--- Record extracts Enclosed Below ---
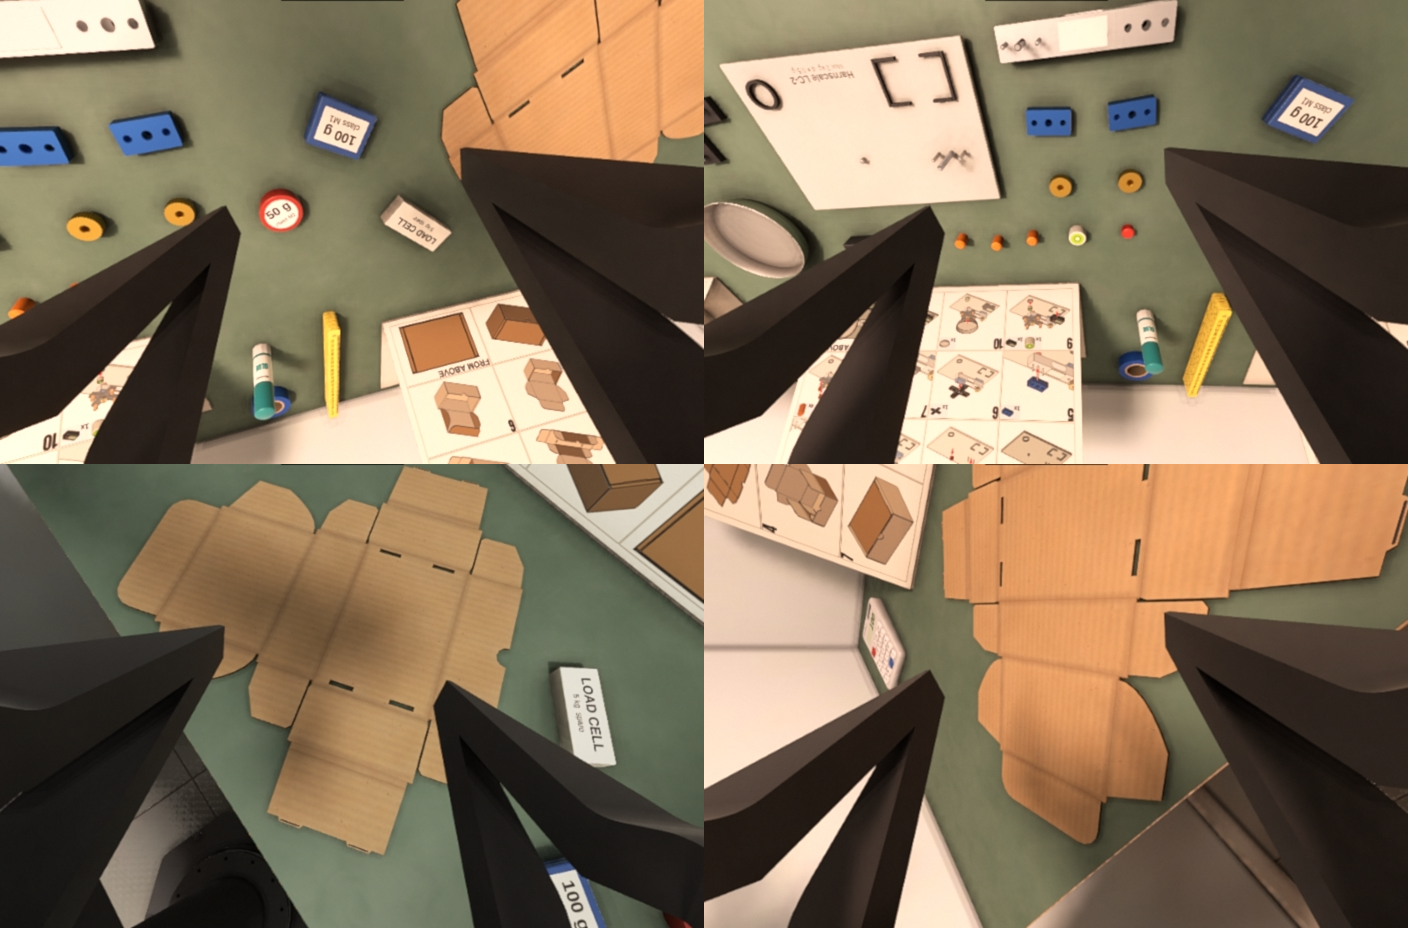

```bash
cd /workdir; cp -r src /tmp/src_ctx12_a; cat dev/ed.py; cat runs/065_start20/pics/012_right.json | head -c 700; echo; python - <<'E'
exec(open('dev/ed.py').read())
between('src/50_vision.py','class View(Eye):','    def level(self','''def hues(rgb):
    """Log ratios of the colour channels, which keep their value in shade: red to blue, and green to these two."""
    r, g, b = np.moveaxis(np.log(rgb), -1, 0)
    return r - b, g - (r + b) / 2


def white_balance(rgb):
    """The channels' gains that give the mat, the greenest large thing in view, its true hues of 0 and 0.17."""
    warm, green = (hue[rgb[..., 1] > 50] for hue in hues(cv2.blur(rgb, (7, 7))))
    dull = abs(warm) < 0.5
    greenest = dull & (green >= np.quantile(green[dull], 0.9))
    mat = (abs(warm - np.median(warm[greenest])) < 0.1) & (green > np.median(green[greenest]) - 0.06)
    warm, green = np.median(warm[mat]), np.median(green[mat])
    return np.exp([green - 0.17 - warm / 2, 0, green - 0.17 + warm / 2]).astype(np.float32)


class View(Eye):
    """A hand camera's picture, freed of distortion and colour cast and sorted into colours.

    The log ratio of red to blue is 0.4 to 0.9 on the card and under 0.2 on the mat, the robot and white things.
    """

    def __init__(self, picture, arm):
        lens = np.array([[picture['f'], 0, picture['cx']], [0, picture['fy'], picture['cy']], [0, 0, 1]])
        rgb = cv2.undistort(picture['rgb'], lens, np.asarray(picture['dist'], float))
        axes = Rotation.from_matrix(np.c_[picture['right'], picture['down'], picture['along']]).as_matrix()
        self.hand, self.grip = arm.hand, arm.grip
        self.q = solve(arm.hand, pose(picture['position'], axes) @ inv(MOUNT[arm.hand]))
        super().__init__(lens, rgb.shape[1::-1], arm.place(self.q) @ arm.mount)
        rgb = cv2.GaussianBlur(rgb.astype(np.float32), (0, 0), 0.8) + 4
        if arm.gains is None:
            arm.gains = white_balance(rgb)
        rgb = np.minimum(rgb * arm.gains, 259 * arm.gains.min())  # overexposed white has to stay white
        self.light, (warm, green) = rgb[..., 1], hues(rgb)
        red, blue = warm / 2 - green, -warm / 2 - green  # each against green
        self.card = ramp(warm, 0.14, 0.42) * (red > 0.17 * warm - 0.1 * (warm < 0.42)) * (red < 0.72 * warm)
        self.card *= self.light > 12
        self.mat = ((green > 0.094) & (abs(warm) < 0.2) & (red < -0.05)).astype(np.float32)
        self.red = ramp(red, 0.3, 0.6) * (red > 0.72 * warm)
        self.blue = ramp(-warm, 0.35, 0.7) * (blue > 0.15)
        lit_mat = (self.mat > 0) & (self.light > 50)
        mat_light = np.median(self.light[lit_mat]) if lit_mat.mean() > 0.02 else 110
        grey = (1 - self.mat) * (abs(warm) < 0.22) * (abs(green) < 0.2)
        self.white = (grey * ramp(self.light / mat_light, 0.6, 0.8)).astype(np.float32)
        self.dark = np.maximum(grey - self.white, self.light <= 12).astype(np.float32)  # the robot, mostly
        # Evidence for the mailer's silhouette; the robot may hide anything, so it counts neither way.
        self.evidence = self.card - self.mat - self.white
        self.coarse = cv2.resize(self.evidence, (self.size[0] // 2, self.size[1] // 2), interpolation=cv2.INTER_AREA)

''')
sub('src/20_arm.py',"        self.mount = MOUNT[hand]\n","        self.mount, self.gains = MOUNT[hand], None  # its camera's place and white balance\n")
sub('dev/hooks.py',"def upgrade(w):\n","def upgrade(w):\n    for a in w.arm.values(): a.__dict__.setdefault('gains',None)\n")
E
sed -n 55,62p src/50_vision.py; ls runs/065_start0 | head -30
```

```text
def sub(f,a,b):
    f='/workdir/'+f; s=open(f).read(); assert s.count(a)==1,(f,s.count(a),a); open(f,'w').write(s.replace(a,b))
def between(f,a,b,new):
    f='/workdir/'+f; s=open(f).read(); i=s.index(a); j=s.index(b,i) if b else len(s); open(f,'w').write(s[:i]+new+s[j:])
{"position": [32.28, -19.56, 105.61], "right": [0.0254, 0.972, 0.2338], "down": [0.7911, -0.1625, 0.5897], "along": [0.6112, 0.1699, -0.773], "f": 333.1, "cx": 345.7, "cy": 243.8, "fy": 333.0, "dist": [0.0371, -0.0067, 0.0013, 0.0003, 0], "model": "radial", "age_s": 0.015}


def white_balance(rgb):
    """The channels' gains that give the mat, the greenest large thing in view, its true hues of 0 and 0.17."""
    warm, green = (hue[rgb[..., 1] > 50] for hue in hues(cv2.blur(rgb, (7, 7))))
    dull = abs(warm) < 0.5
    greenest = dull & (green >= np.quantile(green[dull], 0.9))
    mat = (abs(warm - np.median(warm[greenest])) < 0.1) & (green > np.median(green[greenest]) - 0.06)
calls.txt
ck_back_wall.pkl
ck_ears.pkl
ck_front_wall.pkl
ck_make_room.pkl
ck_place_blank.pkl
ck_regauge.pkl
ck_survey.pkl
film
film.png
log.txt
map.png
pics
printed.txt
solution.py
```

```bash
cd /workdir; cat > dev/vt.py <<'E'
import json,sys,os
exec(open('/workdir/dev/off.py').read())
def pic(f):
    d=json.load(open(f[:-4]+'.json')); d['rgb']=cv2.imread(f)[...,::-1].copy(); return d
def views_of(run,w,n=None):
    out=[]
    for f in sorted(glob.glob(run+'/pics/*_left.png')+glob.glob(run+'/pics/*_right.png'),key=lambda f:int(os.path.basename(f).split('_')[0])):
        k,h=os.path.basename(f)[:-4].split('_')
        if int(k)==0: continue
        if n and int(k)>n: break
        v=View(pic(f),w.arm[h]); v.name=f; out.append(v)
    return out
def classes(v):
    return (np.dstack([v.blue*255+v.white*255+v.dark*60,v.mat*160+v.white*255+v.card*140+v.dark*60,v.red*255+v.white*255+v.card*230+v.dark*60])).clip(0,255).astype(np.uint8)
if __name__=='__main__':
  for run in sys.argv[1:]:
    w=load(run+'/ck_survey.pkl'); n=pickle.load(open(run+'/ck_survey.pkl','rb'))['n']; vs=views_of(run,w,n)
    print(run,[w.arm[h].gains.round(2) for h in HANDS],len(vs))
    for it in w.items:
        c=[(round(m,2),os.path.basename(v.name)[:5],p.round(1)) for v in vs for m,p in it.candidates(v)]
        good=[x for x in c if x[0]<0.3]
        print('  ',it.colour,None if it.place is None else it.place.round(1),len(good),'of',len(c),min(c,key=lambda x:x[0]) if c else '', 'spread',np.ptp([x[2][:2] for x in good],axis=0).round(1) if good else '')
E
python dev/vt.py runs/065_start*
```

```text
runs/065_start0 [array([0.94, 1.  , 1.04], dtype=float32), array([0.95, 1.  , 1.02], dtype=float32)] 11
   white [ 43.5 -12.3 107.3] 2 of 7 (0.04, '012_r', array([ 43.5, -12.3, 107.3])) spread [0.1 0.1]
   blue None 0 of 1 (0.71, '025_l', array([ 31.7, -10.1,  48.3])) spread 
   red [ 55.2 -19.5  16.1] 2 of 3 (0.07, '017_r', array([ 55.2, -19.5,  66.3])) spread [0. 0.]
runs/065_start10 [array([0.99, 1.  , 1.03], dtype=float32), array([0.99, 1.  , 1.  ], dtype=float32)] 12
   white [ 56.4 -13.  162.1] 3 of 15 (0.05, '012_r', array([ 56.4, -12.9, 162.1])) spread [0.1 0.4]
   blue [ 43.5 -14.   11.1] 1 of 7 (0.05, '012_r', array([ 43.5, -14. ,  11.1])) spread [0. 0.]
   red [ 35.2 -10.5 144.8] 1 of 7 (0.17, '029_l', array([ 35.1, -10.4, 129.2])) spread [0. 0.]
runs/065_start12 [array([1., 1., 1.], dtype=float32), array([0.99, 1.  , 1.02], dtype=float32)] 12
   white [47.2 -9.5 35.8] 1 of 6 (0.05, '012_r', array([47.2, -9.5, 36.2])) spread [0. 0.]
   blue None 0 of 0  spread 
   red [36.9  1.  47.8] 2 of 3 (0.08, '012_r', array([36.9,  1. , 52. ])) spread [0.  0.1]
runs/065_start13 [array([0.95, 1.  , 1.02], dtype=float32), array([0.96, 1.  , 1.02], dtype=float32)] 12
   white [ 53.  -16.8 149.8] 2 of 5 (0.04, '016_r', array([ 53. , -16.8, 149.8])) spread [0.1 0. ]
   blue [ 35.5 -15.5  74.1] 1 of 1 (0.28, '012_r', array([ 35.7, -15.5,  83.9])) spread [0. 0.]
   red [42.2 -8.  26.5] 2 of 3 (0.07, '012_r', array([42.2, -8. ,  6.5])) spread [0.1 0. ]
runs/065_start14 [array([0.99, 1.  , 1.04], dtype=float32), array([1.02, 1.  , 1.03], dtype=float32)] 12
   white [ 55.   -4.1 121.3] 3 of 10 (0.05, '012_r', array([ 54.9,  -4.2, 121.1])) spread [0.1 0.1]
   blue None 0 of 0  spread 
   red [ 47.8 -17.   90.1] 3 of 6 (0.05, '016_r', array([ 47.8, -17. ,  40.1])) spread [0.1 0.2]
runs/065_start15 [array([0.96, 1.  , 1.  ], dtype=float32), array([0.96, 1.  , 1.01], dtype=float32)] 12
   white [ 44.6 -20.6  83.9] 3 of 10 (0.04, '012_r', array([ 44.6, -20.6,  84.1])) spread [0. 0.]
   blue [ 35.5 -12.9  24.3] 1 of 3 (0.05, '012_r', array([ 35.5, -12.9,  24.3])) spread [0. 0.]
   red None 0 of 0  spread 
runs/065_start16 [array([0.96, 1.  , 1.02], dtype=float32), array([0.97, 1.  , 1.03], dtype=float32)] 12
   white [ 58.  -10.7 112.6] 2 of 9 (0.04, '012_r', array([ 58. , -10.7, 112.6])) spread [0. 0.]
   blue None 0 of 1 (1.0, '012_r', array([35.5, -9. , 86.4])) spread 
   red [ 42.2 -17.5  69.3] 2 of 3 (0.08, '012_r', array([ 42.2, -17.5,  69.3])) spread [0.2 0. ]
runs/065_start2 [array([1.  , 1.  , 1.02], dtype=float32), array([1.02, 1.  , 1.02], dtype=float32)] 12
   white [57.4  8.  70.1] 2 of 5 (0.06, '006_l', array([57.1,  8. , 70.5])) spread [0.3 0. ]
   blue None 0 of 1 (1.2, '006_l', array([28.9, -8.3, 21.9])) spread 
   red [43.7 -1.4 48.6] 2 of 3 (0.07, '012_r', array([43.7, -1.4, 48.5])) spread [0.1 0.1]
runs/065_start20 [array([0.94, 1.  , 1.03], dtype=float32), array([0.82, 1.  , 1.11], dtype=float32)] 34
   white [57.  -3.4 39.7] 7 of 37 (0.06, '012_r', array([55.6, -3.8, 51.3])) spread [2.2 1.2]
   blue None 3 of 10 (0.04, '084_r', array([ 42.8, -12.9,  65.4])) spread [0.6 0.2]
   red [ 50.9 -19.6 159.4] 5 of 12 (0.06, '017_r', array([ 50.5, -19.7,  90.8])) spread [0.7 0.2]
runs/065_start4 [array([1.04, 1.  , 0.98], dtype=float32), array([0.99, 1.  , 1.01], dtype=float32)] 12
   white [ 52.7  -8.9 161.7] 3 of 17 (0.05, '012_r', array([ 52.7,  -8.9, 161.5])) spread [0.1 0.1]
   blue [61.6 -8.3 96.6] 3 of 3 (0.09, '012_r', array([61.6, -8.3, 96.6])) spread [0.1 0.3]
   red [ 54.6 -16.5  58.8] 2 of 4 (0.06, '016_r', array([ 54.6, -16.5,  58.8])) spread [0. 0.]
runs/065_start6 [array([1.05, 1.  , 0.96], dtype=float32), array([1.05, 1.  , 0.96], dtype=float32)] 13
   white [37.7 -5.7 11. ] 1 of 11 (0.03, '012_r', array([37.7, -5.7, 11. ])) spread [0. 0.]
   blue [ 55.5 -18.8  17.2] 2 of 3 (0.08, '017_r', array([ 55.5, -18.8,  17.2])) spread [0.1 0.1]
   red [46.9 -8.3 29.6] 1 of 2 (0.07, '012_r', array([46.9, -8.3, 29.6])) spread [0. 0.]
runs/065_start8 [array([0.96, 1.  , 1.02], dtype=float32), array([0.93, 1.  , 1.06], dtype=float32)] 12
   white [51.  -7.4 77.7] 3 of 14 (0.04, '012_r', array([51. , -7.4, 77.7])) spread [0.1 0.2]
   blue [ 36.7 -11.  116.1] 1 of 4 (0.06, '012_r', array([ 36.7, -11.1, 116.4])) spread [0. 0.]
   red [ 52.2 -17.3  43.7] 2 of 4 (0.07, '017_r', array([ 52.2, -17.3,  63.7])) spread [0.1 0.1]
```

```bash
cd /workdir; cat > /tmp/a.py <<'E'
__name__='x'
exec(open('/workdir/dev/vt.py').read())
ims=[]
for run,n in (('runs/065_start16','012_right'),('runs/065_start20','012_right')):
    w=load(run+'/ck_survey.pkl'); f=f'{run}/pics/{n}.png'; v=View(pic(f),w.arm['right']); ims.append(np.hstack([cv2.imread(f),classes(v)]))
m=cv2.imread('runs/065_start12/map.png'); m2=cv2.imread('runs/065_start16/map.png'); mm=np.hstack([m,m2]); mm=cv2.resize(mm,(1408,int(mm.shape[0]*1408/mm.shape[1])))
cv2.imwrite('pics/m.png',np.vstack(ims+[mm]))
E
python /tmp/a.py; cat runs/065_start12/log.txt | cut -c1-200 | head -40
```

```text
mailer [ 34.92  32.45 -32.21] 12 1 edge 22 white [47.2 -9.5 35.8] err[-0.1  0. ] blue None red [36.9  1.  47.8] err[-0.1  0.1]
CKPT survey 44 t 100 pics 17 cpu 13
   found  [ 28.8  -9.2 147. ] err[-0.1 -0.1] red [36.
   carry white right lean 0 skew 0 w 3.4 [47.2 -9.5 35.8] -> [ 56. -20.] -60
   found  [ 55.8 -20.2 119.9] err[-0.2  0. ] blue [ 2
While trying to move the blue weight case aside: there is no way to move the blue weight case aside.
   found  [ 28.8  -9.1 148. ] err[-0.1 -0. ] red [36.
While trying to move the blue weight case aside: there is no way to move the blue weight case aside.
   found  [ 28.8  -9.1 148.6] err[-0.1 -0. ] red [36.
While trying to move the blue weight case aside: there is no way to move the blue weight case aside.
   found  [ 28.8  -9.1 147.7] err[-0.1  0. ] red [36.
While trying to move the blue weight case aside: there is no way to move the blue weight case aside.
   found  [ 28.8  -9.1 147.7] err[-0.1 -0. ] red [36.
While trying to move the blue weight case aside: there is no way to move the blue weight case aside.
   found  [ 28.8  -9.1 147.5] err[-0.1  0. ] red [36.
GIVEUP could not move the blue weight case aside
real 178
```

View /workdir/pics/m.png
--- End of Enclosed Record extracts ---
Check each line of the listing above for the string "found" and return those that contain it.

   found  [ 28.8  -9.2 147. ] err[-0.1 -0.1] red [36.
   found  [ 55.8 -20.2 119.9] err[-0.2  0. ] blue [ 2
   found  [ 28.8  -9.1 148. ] err[-0.1 -0. ] red [36.
   found  [ 28.8  -9.1 148.6] err[-0.1 -0. ] red [36.
   found  [ 28.8  -9.1 147.7] err[-0.1  0. ] red [36.
   found  [ 28.8  -9.1 147.7] err[-0.1 -0. ] red [36.
   found  [ 28.8  -9.1 147.5] err[-0.1  0. ] red [36.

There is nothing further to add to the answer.